Running the Simulation Visualizer

You have one more command line punctuation mark to learn in this assignment: the vertical bar or pipe (|). This symbol connects two programs together by sending the output of the command to its left into the command to its right, as if it were typed in by the user:

java CarSimulation < cars-example.txt | java Town2D

The above command will run the car simulation using the cars-example.txt file, displaying the simulation results (based on what CarSimulation prints out) in a window. To quit the visualizer, close the window.

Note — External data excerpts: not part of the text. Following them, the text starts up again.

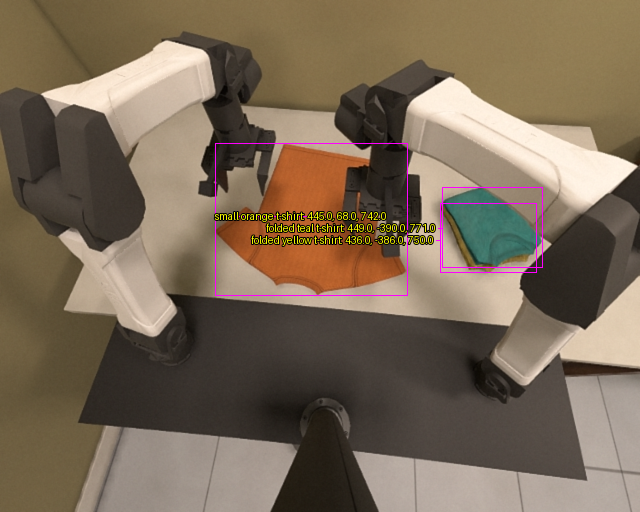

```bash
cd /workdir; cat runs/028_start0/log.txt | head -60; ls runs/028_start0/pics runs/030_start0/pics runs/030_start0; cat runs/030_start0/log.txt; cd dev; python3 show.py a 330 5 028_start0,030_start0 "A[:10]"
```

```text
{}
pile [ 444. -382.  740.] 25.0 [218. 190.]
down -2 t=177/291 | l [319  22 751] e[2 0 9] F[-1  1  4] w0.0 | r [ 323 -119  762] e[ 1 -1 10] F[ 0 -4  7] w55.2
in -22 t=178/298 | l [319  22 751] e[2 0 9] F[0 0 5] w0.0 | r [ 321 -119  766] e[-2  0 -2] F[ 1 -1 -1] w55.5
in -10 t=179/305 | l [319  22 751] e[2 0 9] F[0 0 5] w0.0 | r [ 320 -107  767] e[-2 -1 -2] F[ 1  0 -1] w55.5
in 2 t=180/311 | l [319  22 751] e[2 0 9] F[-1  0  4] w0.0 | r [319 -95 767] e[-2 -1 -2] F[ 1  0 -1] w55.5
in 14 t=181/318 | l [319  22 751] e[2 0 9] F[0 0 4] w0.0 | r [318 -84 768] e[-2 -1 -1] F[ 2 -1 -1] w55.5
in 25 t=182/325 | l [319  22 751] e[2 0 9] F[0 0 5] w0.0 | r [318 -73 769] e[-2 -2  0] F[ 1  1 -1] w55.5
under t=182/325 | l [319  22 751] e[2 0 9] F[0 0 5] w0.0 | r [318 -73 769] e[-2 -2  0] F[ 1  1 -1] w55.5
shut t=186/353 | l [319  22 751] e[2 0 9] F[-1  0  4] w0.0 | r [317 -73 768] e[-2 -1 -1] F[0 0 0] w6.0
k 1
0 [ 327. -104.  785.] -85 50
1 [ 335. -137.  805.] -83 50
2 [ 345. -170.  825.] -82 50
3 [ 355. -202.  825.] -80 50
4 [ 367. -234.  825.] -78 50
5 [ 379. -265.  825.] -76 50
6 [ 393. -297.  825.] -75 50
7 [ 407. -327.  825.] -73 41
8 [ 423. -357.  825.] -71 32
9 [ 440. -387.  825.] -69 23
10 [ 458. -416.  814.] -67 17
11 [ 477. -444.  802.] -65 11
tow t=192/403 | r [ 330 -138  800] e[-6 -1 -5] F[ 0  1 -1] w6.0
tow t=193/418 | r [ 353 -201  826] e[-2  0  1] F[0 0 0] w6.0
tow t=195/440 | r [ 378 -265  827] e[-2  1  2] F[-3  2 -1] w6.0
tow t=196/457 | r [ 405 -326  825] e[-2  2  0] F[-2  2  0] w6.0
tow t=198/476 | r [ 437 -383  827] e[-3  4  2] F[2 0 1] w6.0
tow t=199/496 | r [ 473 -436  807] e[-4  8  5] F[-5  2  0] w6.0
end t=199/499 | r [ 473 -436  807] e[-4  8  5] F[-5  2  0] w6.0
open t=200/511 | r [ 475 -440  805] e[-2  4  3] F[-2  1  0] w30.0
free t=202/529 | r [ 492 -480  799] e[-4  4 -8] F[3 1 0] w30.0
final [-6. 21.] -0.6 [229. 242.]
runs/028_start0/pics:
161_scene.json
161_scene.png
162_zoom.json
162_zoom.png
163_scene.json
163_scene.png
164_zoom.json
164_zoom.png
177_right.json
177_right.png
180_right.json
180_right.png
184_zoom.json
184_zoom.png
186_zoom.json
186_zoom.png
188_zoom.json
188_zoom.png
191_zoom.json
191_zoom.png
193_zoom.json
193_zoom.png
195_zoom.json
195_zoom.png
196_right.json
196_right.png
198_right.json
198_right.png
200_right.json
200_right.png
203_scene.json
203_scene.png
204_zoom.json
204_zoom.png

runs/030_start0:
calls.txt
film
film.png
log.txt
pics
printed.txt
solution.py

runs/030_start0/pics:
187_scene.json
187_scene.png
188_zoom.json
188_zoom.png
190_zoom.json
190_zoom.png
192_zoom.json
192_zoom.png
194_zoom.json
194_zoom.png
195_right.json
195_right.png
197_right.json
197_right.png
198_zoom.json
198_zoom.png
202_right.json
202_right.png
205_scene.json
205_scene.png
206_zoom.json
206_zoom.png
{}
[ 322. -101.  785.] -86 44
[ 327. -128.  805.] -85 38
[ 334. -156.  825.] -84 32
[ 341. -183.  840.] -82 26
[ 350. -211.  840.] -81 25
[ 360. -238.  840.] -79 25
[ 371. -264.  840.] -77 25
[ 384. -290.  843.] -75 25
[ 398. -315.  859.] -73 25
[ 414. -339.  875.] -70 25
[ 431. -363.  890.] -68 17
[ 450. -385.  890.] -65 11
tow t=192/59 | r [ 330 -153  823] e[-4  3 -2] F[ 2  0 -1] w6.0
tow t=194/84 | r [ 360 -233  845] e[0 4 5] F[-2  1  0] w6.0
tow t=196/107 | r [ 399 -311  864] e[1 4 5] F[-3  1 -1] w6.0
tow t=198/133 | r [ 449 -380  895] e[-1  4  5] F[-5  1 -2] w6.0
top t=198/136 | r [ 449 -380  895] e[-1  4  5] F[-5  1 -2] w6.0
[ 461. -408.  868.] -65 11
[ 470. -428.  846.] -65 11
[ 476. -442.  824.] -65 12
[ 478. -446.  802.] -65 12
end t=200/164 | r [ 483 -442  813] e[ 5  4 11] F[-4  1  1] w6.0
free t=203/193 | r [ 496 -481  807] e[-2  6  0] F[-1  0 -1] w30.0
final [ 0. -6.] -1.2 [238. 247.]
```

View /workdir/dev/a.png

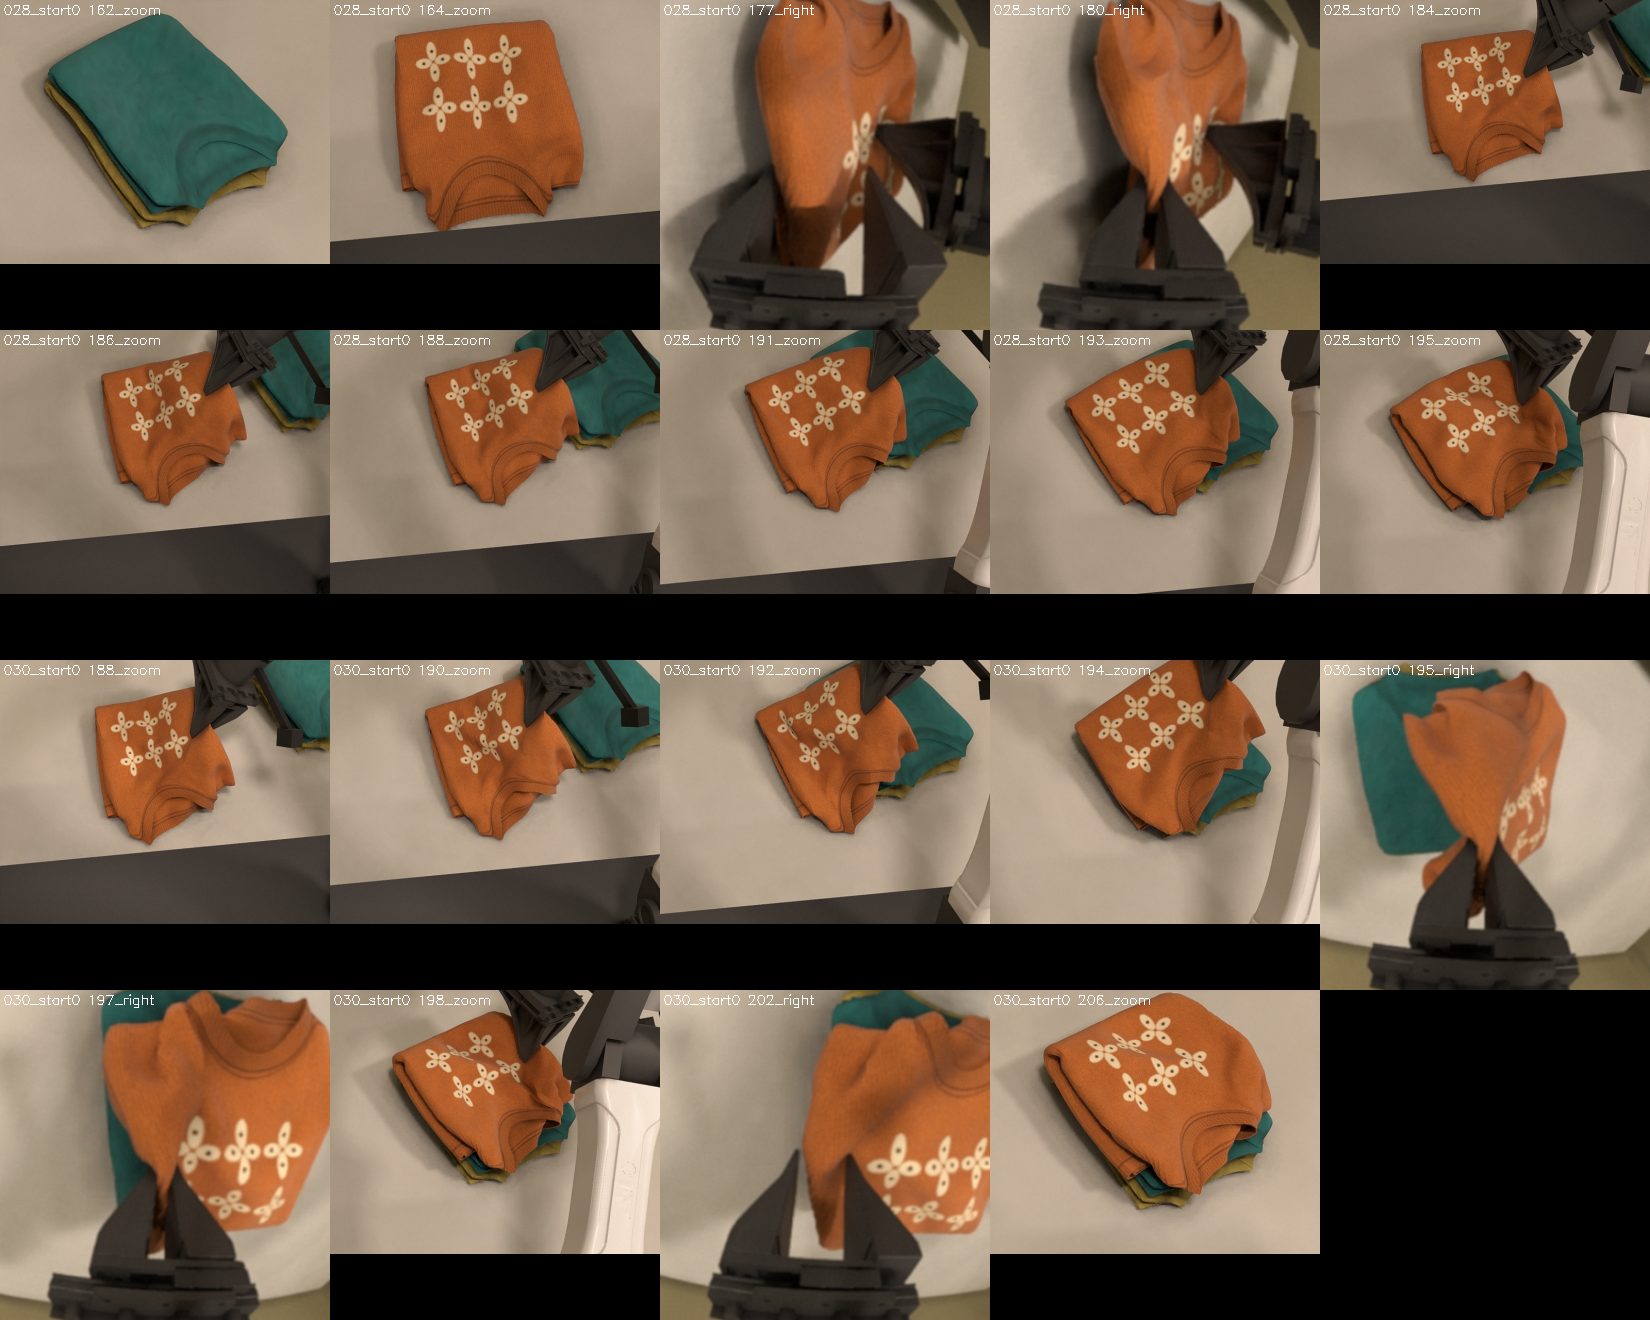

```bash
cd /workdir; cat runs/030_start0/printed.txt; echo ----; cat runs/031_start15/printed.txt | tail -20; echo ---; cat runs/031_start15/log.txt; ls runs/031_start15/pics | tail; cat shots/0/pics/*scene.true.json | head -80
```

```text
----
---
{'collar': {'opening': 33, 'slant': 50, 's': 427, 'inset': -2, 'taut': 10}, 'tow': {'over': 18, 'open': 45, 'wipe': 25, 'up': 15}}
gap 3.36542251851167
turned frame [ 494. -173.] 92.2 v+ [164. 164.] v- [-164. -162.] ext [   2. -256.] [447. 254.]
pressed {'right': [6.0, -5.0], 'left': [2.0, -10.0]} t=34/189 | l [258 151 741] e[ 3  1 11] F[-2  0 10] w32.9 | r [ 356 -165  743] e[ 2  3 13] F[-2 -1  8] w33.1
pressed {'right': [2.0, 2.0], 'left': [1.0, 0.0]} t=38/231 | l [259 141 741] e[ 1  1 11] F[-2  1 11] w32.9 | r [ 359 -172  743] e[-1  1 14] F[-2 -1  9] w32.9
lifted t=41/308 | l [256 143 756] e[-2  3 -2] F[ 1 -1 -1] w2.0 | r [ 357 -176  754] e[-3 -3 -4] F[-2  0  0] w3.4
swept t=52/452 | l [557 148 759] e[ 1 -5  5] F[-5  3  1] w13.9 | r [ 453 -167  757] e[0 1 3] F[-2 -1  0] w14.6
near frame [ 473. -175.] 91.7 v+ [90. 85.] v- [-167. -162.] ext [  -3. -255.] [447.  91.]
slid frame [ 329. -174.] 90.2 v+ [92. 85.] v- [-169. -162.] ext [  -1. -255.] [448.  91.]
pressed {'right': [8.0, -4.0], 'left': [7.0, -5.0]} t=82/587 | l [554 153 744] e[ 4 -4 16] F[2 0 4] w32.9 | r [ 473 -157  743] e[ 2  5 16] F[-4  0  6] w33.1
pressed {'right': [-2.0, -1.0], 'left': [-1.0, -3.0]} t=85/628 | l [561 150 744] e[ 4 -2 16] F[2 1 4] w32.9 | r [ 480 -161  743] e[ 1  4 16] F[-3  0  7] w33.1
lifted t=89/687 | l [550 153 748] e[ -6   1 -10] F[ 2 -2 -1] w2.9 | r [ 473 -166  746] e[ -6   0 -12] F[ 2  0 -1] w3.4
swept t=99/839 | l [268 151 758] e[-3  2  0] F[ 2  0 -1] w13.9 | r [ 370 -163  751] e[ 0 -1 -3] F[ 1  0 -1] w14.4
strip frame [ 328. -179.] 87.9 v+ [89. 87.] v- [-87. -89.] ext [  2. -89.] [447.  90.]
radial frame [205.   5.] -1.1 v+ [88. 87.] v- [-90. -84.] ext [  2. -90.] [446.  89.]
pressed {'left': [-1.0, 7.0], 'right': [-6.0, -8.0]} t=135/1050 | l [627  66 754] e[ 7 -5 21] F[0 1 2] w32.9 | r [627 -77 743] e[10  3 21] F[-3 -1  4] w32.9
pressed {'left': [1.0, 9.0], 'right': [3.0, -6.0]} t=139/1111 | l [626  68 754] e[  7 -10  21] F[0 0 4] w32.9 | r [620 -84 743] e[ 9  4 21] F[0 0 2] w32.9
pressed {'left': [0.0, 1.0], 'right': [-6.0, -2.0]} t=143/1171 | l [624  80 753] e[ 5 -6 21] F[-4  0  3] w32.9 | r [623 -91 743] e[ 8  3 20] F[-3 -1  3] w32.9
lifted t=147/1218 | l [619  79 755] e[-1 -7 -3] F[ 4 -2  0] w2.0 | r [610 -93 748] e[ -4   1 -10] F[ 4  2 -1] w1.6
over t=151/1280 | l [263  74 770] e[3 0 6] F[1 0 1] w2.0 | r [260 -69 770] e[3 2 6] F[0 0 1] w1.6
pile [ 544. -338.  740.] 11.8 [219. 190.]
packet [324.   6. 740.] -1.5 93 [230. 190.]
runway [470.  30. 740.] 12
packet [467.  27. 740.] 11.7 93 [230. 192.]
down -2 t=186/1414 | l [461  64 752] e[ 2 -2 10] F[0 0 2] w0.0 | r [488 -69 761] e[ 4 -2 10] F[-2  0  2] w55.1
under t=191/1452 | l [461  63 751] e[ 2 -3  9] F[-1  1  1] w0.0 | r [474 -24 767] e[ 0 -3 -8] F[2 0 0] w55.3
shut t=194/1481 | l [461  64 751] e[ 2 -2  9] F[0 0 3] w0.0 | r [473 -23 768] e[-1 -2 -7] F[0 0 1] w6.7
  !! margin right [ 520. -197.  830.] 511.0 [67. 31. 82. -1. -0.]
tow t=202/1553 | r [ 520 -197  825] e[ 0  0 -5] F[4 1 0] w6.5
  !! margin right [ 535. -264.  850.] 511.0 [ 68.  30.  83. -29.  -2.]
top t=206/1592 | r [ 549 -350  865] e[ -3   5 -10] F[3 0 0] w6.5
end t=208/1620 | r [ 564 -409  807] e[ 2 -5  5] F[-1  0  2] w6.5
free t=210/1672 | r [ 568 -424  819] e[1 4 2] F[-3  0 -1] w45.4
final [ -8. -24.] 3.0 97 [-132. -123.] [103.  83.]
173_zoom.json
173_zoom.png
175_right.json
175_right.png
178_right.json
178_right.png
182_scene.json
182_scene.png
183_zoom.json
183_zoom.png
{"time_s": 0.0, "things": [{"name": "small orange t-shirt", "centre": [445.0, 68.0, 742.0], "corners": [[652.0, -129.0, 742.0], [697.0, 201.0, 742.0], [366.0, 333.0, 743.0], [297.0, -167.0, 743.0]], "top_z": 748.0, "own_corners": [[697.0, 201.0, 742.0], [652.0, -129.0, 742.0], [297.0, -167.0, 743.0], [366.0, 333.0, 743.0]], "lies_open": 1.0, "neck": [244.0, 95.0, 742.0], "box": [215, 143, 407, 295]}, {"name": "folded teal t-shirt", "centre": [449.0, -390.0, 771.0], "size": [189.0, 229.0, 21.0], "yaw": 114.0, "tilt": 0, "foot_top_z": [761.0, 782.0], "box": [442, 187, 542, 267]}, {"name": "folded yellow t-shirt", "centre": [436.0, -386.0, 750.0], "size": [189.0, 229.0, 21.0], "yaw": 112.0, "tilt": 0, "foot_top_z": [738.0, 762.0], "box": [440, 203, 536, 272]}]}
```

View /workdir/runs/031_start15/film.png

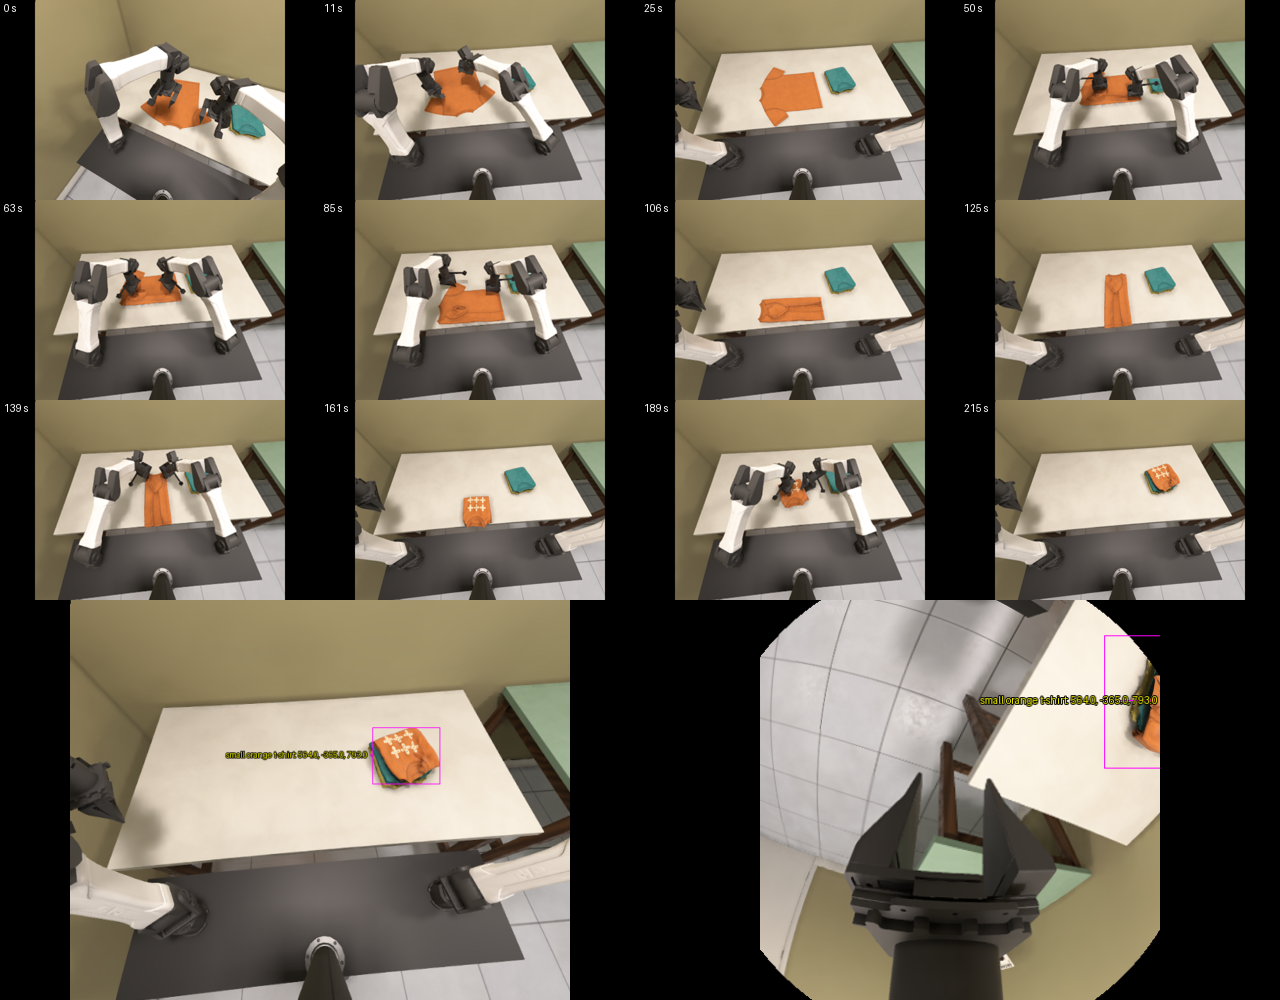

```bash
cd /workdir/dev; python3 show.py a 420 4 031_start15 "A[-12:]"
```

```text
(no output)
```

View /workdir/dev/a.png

Simulation Visualizer Options

The Town2D program accepts two command-line arguments: an interval and a “switch” for whether the simulation should display “tracks.” The interval is the delay between simulation updates, given in milliseconds. The program defaults to 1000. Tracks are not displayed by default, but can be activated by providing a second argument of any value. Thus, the following command will run the simulation such that it waits two (2) seconds between updates and it retains data on where the cars have been:

java CarSimulation < cars-example.txt | java Town2D 2000 track

Caveat simulator: The Town2D program is meant to aid in running and debugging the simulation; it is not intended to be a fully-robust, end-user program. Thus, it may have bugs and might not handle all error conditions in an elegant or user-friendly way.

“Interesting” Car Files

Once you are done with your simulation, it’s time to play with it! Come up with three (3) car files that result in “interesting” simulation runs. Explore the following scenarios:

  • What is the longest single route that a car can take before it loops around to repeat its instructions?
  • What are the longest routes that two cars can take without ever ending up on the same intersection at the same time?
  • What kinds of instruction strings will let a car touch every intersection in town without repeating any?

Submit the car file itself, a Markdown file with some commentary on that car file, and a screenshot of the Town2D simulation run produced by that car file (with the “tracks” feature turned on). If you feel duly inspired, maybe you can even find a way to submit the image as a GIF showing the cars’ movements. Link to that file from within the Markdown document for easy reading (look it up; it’s easy to do).

Summary of Deliverables

In sum, you are asked to implement a discrete event simulation of a simple town/traffic/car model. Submit the following:

  • A Car class that adheres to the API specification in the course website
  • A CarSimulation class that builds on the starter file provided in the repository and behaves as specified in these instructions
  • Three (3) “interesting cases” that produce simulation results with notable characteristics (three car files and three Markdown files linking to three screenshots)

Save them all in the GitHub repository that is given to you upon accepting the assignment.